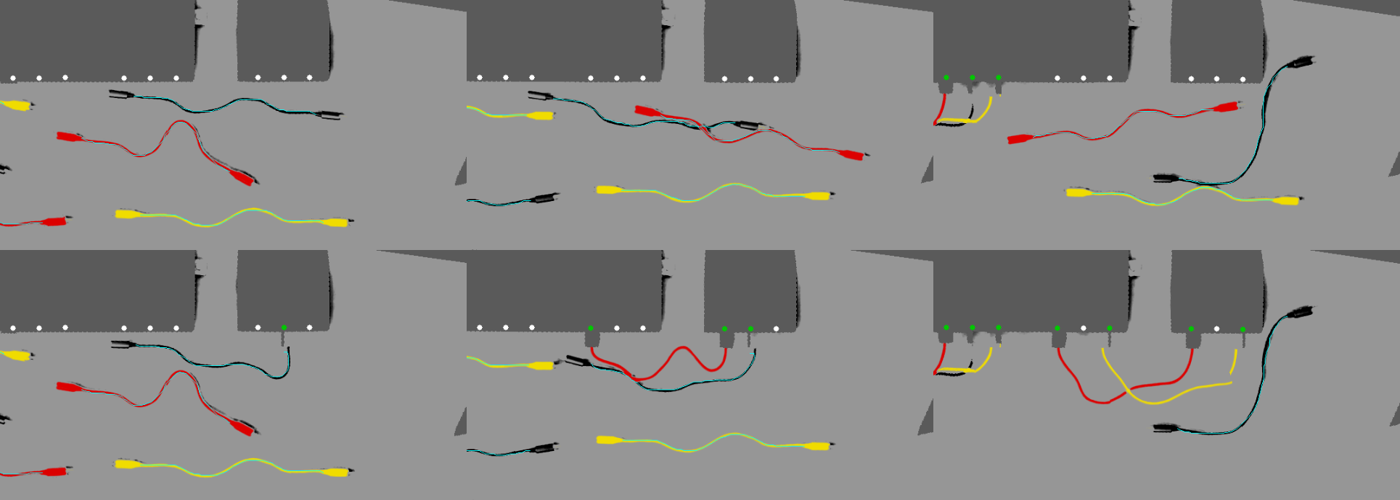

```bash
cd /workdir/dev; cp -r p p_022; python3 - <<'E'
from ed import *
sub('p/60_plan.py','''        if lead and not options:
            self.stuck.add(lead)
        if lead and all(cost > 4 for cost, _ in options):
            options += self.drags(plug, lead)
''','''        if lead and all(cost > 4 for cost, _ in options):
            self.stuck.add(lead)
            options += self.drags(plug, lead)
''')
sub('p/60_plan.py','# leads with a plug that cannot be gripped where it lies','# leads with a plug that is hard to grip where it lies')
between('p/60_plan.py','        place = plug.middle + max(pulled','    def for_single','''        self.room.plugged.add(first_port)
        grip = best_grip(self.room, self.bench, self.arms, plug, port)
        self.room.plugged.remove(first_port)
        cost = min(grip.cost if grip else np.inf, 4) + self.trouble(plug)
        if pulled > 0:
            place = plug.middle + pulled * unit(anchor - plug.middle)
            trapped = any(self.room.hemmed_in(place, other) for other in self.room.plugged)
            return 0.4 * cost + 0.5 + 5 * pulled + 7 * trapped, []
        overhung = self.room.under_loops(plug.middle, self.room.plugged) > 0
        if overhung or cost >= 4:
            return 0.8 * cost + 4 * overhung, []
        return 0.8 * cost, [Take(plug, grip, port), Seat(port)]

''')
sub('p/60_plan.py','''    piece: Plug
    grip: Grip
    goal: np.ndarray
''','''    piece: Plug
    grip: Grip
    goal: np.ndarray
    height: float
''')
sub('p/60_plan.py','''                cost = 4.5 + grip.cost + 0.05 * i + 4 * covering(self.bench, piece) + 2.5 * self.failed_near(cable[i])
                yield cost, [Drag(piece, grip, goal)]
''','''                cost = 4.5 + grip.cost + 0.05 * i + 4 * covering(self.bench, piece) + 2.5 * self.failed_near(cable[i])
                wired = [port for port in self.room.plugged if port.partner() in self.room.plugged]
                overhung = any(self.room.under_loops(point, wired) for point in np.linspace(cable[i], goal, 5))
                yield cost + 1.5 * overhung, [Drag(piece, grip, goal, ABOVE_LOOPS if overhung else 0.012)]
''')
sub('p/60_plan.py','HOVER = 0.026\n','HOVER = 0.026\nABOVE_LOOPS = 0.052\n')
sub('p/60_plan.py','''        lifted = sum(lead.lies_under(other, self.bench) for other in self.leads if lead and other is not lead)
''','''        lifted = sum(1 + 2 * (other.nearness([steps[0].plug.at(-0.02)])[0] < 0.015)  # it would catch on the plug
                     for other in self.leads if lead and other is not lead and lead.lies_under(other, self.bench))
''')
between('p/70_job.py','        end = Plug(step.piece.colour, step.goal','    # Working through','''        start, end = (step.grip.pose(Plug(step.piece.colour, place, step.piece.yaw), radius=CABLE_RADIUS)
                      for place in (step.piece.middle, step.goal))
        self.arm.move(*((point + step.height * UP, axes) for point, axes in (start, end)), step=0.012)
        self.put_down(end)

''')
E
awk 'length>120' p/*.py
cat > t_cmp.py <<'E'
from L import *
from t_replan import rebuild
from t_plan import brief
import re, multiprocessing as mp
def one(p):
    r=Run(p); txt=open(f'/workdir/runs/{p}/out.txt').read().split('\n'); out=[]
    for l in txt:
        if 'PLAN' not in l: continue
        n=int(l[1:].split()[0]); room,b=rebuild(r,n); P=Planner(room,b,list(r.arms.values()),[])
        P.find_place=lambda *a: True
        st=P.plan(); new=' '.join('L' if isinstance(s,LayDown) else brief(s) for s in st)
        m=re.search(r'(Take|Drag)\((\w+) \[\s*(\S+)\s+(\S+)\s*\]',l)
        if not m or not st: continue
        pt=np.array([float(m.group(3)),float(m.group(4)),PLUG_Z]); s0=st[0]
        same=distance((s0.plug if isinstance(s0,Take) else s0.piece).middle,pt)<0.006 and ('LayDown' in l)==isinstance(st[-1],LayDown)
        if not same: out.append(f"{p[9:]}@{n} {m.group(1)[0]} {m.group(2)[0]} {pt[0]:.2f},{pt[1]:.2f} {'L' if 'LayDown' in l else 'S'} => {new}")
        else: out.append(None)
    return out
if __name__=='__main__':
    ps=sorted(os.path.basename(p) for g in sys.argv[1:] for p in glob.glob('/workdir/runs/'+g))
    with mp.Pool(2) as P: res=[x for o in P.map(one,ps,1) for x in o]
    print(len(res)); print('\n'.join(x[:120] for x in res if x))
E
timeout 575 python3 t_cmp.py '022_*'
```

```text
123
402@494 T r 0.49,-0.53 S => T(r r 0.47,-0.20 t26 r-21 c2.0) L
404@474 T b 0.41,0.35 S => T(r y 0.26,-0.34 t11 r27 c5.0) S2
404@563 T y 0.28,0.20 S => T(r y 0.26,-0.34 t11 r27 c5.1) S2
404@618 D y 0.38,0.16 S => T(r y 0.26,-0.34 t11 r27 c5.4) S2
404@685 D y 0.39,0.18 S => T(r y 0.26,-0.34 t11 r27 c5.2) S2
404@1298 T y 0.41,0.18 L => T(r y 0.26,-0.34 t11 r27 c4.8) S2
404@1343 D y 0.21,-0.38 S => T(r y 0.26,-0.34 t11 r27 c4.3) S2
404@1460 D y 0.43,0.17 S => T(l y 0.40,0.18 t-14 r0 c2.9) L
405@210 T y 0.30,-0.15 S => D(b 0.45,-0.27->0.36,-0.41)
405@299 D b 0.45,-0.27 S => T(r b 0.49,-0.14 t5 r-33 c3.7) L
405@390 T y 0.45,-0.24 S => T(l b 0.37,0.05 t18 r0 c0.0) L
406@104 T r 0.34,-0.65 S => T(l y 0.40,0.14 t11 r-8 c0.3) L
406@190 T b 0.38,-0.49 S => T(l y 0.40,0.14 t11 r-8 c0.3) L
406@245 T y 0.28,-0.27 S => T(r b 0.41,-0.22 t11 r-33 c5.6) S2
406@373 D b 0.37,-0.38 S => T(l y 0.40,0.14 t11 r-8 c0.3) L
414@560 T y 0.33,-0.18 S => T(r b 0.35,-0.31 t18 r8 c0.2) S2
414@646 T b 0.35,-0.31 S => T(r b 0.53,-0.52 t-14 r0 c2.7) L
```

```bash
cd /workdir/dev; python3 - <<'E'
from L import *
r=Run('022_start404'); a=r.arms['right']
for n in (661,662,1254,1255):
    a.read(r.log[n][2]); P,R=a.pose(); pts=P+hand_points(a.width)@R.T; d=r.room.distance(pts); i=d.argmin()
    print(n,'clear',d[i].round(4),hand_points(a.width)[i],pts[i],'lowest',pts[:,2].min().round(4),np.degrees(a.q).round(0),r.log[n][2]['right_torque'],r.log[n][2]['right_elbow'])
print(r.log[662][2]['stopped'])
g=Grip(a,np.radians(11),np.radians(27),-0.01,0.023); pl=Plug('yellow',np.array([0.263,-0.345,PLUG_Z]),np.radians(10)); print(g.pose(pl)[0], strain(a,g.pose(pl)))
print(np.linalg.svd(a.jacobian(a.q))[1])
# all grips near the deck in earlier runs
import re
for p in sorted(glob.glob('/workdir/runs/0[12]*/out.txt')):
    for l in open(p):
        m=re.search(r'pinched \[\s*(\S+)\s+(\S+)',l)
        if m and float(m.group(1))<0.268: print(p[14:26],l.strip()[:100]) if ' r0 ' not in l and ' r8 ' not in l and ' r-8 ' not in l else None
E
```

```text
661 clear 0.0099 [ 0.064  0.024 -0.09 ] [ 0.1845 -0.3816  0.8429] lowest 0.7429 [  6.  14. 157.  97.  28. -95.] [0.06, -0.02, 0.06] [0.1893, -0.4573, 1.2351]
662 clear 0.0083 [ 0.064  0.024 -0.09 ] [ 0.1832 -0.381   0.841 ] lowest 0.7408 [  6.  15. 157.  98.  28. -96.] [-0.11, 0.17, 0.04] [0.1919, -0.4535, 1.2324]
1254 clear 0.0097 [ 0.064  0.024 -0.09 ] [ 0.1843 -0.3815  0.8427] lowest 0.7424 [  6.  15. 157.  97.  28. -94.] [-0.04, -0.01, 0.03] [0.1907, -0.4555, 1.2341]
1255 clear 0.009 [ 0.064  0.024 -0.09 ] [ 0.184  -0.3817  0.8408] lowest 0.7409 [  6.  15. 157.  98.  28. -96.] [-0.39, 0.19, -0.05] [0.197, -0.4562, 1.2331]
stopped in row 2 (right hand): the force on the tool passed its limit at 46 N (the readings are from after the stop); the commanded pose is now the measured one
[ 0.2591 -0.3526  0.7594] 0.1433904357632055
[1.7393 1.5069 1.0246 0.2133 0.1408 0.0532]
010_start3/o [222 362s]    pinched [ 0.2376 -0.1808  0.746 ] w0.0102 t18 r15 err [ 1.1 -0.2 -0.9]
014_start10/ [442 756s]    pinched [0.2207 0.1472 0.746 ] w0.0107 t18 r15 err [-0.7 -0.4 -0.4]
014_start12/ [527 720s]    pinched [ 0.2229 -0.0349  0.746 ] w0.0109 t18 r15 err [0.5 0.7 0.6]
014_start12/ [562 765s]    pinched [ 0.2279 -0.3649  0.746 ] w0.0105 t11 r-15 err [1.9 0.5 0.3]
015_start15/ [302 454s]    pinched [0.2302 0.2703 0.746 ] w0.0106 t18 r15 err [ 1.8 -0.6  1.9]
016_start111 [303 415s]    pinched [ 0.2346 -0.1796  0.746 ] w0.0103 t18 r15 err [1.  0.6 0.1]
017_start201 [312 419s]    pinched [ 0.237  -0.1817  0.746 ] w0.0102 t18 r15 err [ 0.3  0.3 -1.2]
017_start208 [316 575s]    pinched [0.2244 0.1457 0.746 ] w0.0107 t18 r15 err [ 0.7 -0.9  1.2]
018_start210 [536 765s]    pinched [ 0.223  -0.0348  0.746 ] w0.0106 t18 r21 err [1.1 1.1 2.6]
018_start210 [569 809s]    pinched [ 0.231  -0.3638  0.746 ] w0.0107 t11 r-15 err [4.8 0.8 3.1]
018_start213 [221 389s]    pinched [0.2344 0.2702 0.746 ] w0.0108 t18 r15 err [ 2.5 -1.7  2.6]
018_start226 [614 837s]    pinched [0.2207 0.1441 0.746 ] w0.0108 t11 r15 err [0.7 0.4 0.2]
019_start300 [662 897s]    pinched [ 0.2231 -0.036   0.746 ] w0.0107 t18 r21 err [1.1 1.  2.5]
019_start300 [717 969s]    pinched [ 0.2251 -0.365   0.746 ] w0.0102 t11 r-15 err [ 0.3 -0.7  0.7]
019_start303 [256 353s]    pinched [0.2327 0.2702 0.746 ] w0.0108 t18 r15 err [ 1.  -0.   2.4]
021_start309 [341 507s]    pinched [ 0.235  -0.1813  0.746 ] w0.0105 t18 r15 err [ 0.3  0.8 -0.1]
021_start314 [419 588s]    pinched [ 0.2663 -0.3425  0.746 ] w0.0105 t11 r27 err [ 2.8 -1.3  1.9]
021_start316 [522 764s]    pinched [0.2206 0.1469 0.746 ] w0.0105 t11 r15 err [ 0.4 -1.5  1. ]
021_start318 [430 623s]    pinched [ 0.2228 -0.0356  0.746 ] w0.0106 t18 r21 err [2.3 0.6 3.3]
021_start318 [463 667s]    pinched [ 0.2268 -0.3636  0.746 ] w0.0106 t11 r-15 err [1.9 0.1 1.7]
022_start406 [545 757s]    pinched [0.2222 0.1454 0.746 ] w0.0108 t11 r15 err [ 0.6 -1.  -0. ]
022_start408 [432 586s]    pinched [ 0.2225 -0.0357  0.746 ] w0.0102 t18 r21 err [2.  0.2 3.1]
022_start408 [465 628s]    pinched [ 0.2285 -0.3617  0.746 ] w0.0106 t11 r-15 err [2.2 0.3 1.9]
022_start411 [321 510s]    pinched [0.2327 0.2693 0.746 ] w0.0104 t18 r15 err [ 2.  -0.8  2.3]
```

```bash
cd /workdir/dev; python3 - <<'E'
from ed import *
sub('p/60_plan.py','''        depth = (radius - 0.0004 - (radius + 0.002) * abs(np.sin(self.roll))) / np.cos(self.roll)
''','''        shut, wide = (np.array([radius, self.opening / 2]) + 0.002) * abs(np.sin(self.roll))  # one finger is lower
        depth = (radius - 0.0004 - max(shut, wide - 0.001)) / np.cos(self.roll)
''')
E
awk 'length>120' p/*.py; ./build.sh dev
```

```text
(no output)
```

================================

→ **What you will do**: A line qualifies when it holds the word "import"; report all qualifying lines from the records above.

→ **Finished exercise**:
from ed import *
from L import *
from t_replan import rebuild
from t_plan import brief
import re, multiprocessing as mp
from L import *
import re
from ed import *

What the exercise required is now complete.